A google of scorcio coughs up pictures of arches, views under a bridge, or something leading on from the bottom of an alley or stairway. Perhaps a scorcio is a flash in-between two buildings; but not long in duration, already gone in fact. Scorcio isn’t a view, or vista, or prospect in a new city, but to catch sight of another way to continue, a perhaps more enticing alternative route. But scorcio might also describe this thing that pierced you for a moment. The trick, perhaps, is to be contented with just this glimpse; to not be anxious or go chasing an elusive thing that will only give you the slip anyway.

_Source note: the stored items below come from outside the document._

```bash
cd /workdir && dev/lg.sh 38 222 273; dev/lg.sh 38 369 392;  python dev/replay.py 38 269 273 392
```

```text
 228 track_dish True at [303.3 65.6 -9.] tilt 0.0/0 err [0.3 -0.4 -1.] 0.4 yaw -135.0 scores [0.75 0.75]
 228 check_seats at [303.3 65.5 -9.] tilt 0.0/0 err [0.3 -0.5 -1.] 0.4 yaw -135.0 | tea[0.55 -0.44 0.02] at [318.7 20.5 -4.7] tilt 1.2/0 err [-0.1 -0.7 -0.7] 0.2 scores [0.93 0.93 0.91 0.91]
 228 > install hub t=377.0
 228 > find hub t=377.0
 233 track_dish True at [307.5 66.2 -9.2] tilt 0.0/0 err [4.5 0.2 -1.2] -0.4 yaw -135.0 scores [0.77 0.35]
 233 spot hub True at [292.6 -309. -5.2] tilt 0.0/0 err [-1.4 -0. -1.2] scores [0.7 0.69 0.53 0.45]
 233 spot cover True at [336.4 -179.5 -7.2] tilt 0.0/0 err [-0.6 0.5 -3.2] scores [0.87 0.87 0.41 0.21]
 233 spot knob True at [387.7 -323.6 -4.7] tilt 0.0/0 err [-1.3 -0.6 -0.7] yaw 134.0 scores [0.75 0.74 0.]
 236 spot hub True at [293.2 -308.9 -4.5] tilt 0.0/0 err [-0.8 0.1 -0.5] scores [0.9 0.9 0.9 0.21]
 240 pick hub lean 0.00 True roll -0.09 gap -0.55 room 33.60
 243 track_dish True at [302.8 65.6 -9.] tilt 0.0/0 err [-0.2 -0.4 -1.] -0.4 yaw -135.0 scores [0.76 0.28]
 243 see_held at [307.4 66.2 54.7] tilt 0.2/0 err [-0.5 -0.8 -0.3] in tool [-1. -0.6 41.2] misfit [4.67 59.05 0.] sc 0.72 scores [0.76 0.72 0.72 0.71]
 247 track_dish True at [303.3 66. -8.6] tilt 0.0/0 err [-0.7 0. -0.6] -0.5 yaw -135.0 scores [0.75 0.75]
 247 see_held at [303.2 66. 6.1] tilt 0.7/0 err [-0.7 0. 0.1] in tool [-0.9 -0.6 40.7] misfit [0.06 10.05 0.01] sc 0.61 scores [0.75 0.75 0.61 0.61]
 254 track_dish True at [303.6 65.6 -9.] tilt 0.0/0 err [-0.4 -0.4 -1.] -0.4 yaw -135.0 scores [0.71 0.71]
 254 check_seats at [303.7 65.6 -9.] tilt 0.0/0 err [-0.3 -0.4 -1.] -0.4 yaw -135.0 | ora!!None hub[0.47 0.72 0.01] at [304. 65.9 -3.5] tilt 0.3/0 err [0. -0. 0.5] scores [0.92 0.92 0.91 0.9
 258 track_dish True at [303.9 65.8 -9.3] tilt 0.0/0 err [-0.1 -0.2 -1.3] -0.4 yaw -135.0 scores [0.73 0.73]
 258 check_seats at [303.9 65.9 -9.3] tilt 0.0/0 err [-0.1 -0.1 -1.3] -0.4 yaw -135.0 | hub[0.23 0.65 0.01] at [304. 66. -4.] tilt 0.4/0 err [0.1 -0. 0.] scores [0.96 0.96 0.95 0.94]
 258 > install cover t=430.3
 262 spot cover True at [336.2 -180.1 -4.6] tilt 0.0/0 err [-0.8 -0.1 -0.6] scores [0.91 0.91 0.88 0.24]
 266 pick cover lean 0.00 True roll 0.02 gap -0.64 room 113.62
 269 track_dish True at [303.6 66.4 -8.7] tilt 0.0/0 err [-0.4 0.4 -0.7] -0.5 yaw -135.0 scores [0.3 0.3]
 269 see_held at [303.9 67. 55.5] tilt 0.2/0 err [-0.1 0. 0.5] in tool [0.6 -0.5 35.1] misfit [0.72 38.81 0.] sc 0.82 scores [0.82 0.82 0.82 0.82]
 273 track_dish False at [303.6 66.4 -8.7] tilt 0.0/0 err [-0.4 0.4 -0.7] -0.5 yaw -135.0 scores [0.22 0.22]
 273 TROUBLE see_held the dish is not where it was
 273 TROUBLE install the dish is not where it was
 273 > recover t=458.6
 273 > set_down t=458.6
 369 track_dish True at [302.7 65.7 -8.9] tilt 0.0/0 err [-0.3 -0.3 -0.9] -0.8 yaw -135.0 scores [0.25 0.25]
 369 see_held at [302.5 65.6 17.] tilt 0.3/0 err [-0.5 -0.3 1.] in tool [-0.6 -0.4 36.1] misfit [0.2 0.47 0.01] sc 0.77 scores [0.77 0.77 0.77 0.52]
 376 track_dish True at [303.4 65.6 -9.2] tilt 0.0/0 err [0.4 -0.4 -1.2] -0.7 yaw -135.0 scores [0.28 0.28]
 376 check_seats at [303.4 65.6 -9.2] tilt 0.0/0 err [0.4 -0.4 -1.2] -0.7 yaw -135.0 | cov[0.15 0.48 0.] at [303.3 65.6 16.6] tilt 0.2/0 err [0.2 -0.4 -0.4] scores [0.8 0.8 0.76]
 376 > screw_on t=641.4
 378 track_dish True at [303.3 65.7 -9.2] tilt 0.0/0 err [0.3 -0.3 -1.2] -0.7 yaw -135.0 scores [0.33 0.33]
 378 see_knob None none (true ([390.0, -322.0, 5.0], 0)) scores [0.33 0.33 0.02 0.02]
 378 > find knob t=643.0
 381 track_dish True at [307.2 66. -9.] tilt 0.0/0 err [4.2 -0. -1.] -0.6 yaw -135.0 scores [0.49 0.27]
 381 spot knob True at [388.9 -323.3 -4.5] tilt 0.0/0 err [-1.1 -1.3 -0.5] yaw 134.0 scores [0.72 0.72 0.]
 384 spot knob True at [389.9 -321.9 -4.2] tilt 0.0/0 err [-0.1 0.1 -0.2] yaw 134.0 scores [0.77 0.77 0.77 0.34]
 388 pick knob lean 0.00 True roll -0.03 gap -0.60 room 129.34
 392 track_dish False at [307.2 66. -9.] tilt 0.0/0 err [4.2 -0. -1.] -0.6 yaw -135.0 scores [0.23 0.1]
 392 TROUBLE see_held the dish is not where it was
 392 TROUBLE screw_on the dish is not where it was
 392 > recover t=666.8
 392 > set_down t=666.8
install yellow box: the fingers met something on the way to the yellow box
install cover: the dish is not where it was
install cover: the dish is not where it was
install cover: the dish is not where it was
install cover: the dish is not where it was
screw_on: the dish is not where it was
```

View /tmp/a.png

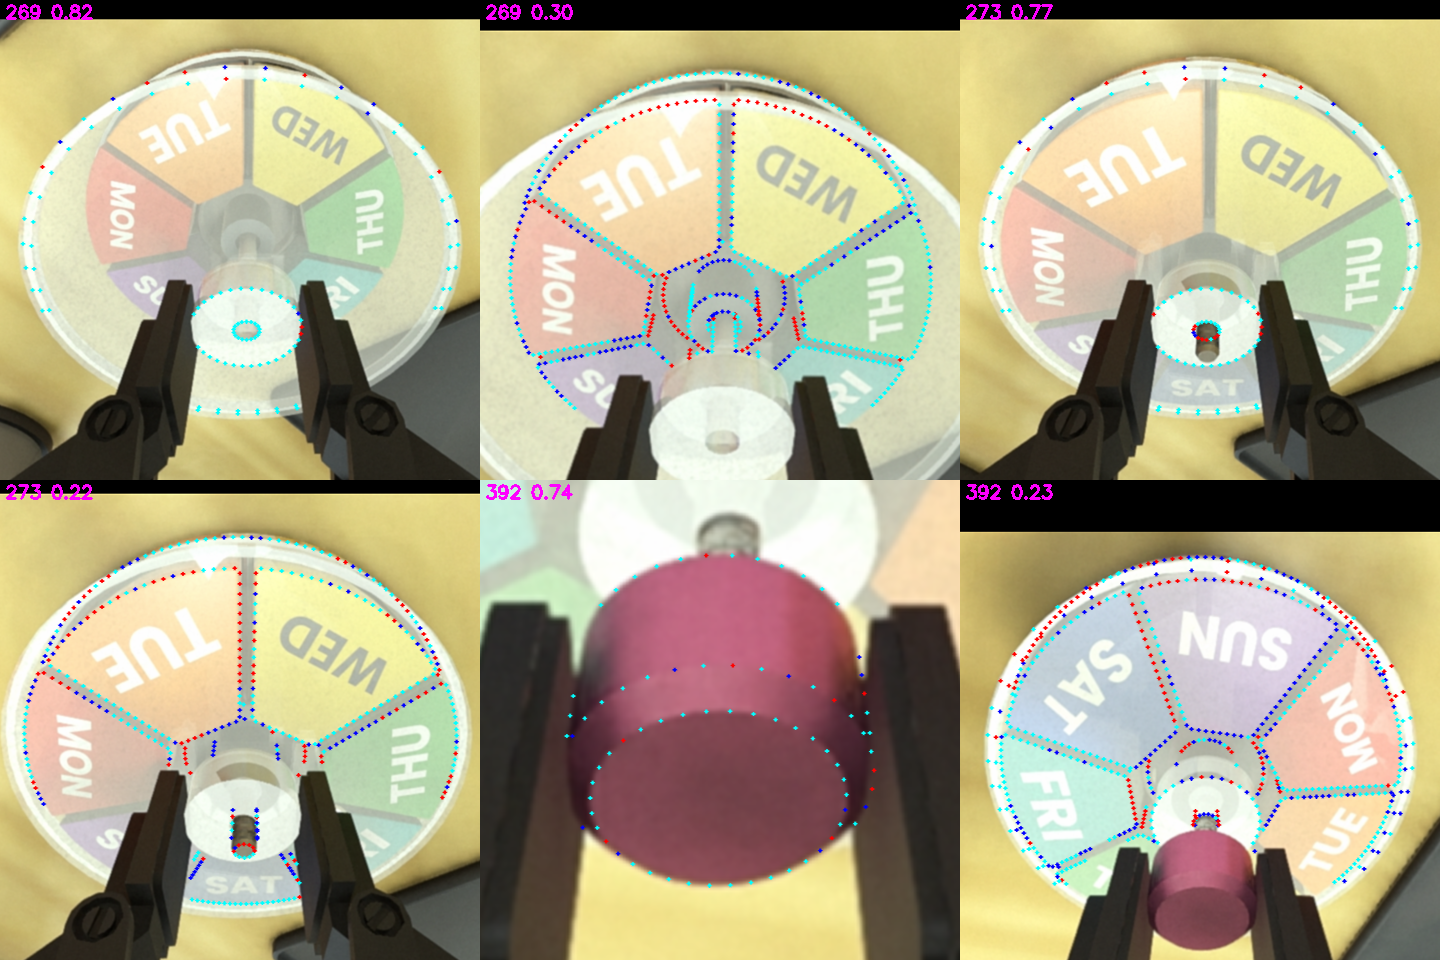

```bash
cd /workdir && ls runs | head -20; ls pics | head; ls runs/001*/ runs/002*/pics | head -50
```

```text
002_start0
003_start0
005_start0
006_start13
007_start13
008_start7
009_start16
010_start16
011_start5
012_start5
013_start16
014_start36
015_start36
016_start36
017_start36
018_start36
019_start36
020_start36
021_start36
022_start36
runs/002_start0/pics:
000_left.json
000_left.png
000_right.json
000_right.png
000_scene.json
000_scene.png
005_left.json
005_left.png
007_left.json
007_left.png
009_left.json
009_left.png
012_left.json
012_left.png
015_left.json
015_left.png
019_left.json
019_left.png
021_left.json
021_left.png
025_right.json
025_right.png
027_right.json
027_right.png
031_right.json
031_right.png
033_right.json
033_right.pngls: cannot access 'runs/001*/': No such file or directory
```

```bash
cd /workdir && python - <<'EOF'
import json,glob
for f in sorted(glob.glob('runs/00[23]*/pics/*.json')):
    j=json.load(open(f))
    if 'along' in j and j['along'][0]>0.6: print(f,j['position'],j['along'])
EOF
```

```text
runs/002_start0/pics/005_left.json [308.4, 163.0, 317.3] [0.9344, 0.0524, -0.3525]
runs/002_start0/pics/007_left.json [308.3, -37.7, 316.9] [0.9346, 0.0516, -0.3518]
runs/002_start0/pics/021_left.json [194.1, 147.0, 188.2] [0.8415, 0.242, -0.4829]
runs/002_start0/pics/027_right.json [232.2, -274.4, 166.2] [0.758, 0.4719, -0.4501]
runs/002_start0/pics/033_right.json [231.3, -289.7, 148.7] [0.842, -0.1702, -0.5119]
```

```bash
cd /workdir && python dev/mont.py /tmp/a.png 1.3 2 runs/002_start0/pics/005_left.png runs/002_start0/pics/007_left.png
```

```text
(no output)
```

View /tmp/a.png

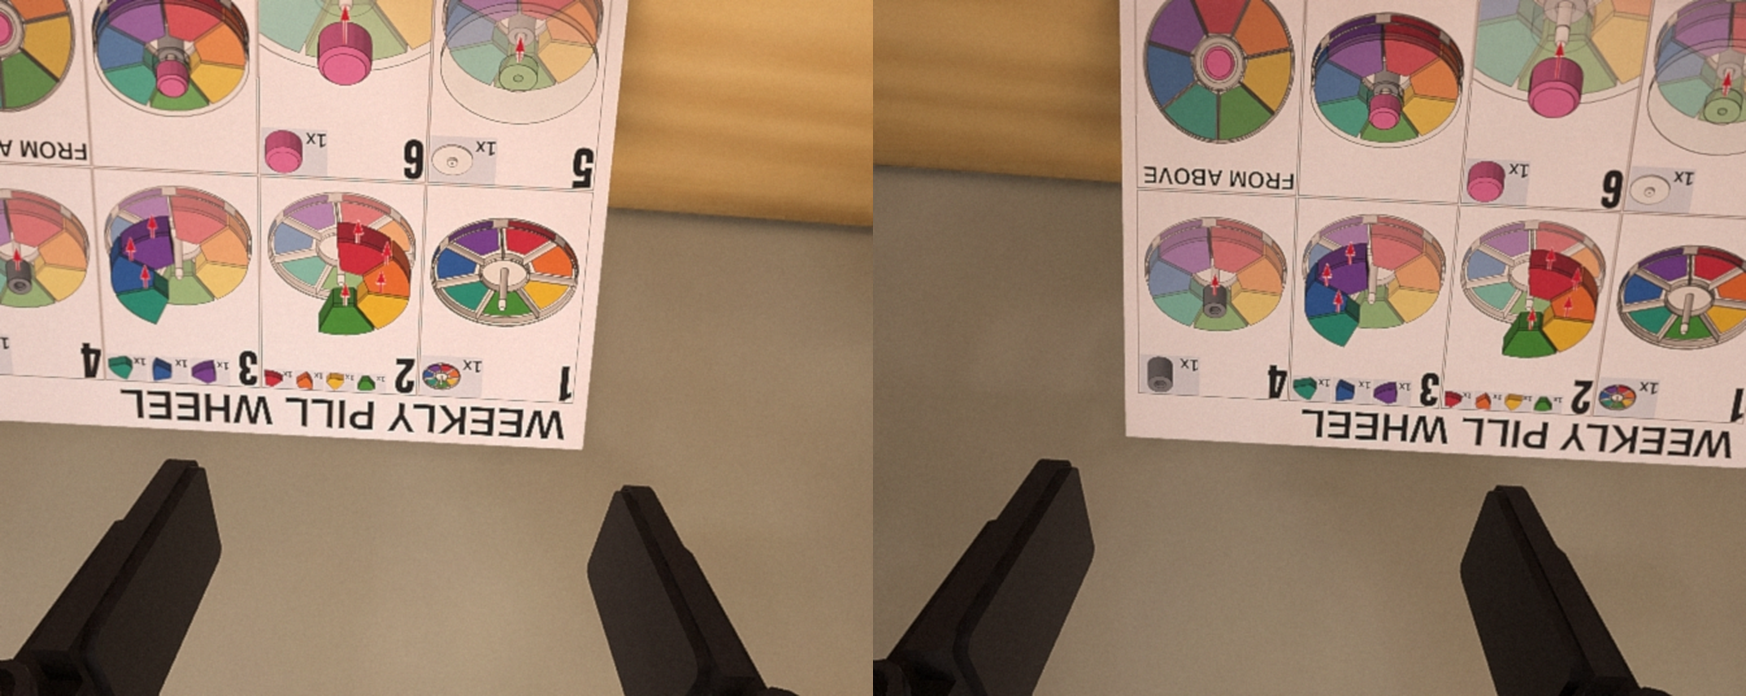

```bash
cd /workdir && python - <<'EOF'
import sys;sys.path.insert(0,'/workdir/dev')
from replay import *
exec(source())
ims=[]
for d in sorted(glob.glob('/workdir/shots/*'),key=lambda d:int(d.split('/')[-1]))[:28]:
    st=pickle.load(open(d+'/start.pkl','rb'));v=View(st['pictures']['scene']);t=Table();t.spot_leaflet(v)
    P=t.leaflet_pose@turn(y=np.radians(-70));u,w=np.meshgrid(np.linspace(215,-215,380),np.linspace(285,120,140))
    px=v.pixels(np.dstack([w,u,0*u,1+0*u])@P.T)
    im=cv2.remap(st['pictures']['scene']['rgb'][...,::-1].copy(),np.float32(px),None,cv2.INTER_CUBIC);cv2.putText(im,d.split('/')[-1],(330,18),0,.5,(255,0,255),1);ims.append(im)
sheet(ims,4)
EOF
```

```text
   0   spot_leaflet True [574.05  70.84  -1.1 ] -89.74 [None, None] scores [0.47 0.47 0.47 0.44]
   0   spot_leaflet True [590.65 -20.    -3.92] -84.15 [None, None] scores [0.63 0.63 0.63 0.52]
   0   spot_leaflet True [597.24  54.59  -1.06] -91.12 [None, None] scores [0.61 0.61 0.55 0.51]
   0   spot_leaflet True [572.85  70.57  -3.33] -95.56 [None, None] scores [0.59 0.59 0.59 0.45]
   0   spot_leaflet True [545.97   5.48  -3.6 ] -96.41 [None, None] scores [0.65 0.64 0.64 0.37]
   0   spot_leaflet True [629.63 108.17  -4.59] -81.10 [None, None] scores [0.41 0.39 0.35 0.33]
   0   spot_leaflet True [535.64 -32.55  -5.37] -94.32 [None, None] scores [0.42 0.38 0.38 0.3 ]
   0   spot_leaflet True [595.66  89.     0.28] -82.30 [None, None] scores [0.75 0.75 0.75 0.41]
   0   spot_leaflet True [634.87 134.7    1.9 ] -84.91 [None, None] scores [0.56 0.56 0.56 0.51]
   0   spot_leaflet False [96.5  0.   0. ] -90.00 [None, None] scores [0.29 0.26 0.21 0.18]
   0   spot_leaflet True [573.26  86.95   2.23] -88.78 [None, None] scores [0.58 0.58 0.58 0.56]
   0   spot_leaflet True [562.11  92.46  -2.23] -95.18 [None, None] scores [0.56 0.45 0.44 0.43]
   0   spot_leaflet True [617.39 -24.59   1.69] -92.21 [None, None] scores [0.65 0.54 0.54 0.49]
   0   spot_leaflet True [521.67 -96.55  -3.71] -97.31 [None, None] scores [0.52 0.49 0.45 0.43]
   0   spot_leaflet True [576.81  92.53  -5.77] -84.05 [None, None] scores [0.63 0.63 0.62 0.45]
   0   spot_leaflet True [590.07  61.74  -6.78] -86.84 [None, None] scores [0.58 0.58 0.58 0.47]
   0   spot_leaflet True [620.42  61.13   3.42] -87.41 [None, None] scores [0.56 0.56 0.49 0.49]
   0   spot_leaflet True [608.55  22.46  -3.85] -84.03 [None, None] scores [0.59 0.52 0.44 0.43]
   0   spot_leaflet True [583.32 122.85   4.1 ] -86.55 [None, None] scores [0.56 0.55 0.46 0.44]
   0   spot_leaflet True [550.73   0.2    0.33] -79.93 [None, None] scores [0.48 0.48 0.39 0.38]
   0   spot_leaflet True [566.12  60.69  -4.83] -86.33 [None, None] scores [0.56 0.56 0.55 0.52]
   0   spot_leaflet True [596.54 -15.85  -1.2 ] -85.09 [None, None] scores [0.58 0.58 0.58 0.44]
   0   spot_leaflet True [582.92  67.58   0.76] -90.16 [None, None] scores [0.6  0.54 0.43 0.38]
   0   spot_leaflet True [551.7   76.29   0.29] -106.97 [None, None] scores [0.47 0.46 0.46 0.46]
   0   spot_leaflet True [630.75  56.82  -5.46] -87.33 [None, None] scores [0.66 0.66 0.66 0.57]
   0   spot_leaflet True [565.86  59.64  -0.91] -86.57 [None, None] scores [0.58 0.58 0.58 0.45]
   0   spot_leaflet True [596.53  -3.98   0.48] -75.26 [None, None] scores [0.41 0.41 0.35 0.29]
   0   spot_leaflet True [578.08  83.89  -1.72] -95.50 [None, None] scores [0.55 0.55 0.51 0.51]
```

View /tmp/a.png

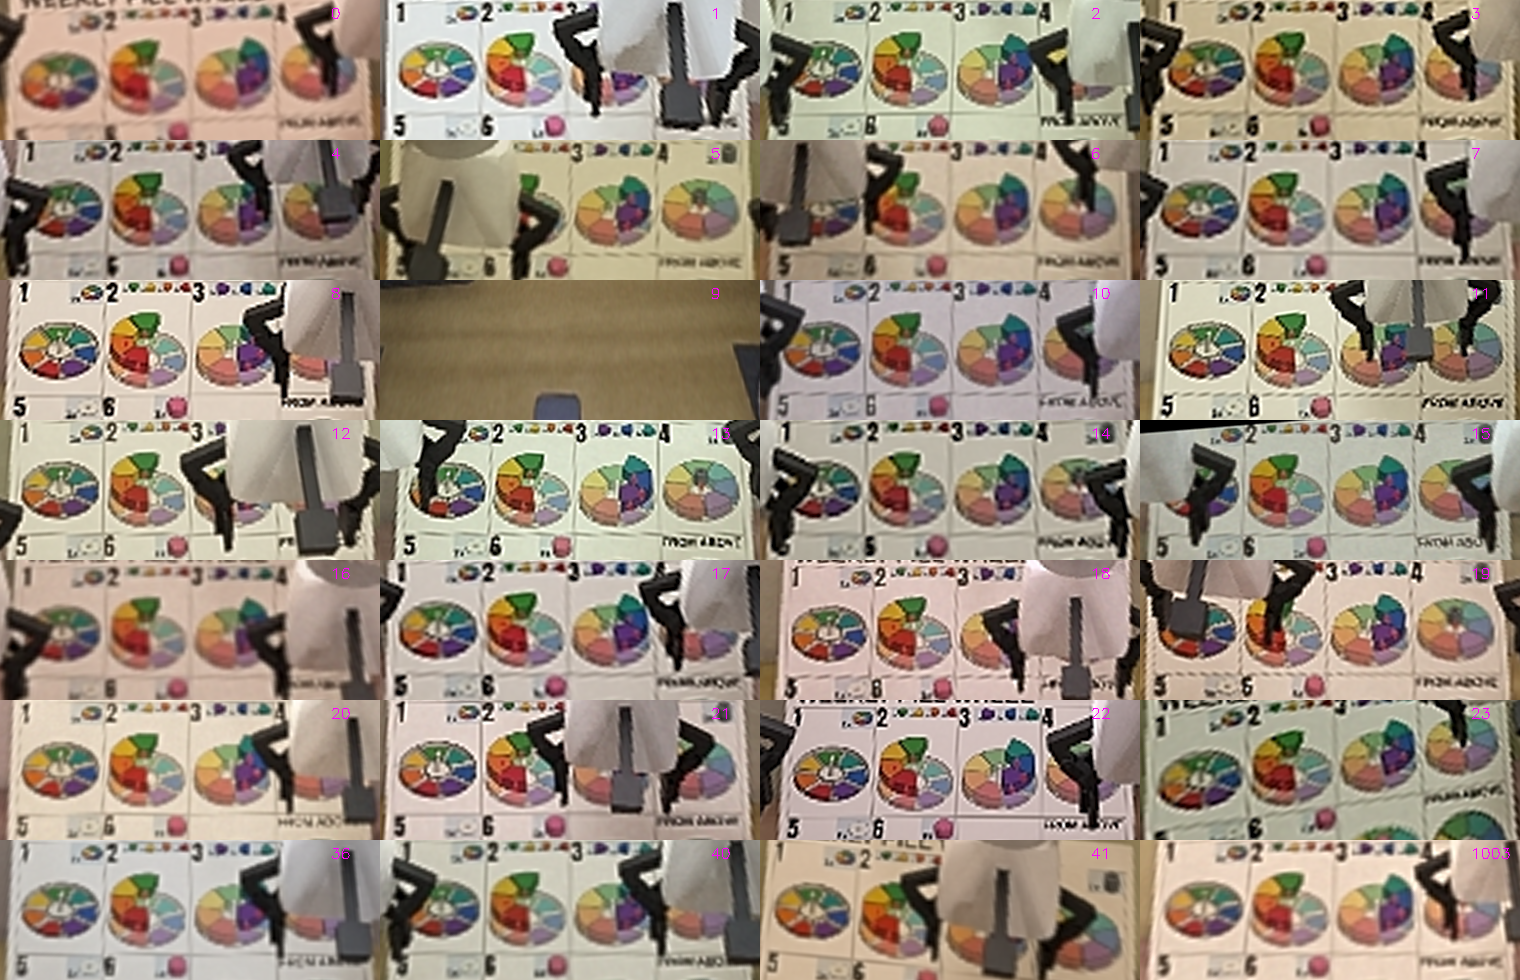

David Bowie, Changesonebowie
‘where the fuck did Monday go?’

* Abandonment is not only a condition to last a lifetime, but enough material for a life’s work. Well, according to David Bowie in a late interview: ‘My entire career, I’ve only really worked with the same subject matter. The trousers may change, but the actual words and subjects I’ve always chosen to write with are things to do with isolation, abandonment, fear and anxiety, all of the high points of one’s life.’

** This waiting in a cafe for the late arrival of a lover didn’t happen to me. Not lately. The new lover is a good time keeper. The anxiety of waiting simply occurs as a fine example of bad brain work.

*** In the period when he went looking for support for his love life from assorted systems of belief, Barthes recounts a dream in which a loved person falls sick in the street and begs passers by for help. But they all dismiss his entreaties. Barthes interprets the dream as the various philosophies having nothing to offer him, with none of them equipped to “‘understand’ me – or ‘shelter’ me.”

**** Later on, once the Annoying Son found his legs, he graduated to hide and seek, leading to longish afternoons in the park. The parent counting to fifty, then pretending to search for their child in the bushes and woods,;despite the fact that they’d immediately spotted their child (the flash of distinctive clothing, parental radar) crouched under the canopy of the Willow tree over there.

***** Another glimpse from a train window a long, long time ago. Travelling from Vienna to Venice, crossing north eastern Italy on a hot morning. The service slowed to a crawl through the outskirts of a town. At the front of a queue of cars behind a level crossing sat two nuns in full head dress eating bananas in an old grey Fiat.